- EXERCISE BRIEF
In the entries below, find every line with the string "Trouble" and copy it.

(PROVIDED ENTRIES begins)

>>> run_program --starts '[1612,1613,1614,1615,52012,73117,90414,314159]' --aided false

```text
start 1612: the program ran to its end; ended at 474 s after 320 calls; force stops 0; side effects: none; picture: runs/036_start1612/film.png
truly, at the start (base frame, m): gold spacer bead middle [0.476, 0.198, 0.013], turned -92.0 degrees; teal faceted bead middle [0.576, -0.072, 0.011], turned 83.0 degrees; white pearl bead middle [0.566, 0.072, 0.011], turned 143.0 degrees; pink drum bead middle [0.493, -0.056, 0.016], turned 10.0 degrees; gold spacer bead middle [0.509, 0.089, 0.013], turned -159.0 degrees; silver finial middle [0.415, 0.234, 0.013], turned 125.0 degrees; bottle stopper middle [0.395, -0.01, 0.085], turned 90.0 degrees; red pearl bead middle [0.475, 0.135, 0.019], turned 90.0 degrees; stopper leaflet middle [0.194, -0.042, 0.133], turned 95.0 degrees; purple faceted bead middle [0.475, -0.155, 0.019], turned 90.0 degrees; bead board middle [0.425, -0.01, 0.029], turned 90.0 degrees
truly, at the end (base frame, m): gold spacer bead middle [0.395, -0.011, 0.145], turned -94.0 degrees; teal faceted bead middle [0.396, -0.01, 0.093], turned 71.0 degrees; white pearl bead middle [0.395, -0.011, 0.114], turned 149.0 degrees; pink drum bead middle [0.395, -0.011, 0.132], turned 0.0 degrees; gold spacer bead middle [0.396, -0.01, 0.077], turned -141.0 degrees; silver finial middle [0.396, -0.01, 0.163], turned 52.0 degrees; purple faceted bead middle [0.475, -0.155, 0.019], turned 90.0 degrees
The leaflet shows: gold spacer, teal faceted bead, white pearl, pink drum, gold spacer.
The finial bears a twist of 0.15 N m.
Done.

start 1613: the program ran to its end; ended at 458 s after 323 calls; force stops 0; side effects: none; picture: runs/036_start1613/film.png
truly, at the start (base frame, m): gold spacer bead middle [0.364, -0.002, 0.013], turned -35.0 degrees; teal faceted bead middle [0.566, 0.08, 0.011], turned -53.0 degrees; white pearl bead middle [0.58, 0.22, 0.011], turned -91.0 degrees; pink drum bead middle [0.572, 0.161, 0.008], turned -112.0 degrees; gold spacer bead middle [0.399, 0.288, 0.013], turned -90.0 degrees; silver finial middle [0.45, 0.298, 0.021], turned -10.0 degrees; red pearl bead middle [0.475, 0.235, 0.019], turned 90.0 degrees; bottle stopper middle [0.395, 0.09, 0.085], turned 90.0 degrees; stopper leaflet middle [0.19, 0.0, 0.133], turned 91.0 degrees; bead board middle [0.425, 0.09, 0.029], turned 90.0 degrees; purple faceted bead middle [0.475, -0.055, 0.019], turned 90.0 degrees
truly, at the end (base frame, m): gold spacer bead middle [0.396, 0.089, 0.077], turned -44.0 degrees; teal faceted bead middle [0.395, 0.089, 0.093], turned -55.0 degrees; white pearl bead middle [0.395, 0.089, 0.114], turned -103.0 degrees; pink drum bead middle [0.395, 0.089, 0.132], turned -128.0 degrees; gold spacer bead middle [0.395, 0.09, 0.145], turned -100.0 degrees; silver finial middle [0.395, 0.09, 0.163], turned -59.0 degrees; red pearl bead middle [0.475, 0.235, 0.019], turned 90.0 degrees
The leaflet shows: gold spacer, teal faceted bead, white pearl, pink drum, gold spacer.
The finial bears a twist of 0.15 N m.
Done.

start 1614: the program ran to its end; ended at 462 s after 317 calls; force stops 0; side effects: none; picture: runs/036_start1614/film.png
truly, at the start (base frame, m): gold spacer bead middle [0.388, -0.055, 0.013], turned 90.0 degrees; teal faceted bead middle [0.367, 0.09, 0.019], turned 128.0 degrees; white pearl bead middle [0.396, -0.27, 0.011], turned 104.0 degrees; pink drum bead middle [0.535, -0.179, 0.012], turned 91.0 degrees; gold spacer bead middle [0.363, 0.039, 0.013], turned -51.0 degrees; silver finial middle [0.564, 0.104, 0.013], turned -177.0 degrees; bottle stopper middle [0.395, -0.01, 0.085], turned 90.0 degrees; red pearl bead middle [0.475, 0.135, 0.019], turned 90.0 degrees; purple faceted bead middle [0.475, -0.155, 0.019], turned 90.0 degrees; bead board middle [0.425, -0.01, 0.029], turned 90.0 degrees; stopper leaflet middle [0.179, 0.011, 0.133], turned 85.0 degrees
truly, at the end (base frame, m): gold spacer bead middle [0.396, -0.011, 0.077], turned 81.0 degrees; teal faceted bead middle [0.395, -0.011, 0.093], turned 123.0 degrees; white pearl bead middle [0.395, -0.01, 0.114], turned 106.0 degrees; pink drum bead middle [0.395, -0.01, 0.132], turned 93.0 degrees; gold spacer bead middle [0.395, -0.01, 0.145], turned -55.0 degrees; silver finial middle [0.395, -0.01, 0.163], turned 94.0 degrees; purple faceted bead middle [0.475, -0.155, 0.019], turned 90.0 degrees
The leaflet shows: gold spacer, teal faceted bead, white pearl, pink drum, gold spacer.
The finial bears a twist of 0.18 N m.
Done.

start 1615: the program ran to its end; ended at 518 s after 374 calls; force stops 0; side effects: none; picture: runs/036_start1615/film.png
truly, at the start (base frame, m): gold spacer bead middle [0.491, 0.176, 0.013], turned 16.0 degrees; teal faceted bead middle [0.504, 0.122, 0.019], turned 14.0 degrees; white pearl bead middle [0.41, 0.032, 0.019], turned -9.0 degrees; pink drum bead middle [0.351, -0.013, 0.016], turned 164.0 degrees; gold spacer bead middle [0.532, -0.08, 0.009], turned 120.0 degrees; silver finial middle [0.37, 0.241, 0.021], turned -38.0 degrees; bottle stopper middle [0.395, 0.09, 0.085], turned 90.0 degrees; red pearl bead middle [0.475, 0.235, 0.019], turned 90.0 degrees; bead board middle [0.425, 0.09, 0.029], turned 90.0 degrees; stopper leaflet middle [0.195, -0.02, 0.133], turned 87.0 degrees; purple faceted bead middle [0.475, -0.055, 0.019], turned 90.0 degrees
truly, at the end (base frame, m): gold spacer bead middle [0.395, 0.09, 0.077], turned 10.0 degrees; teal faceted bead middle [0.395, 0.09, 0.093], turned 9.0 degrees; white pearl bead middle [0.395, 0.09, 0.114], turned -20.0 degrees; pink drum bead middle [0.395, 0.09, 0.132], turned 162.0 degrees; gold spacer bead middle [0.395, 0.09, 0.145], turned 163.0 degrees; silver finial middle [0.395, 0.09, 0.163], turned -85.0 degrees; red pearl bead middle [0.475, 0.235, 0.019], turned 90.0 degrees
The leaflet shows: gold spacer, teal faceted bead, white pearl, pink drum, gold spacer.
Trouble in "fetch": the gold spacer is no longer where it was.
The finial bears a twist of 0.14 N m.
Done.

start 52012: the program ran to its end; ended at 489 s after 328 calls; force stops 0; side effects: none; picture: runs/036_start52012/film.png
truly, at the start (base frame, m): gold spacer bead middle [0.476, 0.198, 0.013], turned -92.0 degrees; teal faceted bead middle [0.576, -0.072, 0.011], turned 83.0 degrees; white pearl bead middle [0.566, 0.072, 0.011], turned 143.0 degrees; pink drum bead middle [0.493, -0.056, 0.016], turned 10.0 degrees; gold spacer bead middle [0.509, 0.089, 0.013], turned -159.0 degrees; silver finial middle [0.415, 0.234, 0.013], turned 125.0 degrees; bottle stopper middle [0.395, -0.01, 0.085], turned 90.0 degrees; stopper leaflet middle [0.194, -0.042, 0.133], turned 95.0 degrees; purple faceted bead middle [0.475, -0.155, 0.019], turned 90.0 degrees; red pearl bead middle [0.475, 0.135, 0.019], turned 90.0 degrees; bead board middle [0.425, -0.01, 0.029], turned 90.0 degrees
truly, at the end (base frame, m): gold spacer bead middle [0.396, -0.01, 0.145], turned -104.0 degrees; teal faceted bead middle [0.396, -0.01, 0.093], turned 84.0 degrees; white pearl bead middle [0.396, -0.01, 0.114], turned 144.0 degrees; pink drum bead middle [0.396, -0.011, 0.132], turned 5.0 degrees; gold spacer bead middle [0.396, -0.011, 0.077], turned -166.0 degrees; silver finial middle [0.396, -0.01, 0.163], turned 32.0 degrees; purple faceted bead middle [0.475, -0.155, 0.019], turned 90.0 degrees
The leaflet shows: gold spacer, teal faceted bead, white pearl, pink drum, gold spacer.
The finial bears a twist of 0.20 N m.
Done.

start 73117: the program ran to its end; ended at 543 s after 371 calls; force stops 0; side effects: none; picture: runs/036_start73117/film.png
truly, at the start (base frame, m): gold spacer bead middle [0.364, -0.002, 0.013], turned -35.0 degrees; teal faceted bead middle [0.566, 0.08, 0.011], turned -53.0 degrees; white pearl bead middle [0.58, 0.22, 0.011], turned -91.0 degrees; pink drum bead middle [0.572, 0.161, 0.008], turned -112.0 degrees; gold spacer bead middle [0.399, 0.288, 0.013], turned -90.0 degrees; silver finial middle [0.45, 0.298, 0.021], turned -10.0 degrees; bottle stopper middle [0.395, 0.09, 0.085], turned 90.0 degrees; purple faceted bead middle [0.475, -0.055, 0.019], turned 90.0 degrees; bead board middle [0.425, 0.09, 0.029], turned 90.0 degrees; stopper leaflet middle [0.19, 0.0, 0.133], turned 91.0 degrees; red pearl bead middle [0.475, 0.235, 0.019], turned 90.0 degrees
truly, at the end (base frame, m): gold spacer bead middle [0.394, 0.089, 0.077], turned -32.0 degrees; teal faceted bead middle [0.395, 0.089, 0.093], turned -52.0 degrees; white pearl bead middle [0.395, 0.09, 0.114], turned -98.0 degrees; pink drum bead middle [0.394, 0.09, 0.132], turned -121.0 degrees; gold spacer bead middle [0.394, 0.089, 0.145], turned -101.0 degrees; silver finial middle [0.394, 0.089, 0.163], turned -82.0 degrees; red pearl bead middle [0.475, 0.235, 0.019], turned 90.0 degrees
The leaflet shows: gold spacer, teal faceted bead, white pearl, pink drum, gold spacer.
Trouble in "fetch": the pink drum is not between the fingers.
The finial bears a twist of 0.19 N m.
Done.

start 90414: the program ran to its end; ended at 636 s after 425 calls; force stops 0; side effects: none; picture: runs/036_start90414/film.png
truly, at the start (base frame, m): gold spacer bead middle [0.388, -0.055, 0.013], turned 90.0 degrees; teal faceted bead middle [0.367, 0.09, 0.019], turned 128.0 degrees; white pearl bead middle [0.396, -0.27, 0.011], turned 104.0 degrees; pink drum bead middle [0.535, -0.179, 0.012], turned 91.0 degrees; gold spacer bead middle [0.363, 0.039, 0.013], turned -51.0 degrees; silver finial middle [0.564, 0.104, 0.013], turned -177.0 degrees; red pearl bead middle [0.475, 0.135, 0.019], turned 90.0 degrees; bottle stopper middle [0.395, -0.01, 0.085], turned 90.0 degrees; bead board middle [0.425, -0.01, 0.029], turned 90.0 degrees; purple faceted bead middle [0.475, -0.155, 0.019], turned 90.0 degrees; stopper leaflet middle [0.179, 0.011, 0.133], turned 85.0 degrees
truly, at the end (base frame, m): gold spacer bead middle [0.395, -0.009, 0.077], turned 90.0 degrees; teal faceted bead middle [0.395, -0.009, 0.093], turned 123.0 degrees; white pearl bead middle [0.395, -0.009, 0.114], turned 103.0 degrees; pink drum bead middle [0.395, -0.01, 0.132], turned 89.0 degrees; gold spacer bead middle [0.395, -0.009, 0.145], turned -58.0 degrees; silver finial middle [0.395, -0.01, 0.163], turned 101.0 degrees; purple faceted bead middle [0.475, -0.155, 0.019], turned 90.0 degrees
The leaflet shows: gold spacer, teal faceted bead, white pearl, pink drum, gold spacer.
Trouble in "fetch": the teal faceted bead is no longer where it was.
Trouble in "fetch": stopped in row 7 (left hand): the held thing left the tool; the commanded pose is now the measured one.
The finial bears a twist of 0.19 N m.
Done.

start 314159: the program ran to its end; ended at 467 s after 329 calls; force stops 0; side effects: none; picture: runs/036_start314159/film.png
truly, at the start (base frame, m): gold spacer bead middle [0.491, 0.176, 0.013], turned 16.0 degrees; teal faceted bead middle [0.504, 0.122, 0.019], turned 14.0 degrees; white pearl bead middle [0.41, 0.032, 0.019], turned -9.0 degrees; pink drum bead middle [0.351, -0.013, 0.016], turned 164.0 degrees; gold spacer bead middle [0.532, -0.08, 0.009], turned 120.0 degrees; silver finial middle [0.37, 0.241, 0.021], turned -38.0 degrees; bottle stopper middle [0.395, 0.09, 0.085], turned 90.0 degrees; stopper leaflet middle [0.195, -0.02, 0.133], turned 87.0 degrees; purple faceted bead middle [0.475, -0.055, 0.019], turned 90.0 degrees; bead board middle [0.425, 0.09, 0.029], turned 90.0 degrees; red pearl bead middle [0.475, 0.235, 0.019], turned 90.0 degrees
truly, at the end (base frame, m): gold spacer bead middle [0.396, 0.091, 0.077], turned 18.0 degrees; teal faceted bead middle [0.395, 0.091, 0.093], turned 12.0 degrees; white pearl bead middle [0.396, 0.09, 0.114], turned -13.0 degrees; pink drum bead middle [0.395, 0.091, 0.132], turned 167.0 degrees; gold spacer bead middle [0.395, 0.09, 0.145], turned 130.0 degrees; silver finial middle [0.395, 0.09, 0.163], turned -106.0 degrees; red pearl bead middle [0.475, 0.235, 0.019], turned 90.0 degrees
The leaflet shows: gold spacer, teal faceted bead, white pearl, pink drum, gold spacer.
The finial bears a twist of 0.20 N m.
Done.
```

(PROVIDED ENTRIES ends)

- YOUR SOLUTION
Trouble in "fetch": the gold spacer is no longer where it was.
Trouble in "fetch": the pink drum is not between the fingers.
Trouble in "fetch": the teal faceted bead is no longer where it was.
Trouble in "fetch": stopped in row 7 (left hand): the held thing left the tool; the commanded pose is now the measured one.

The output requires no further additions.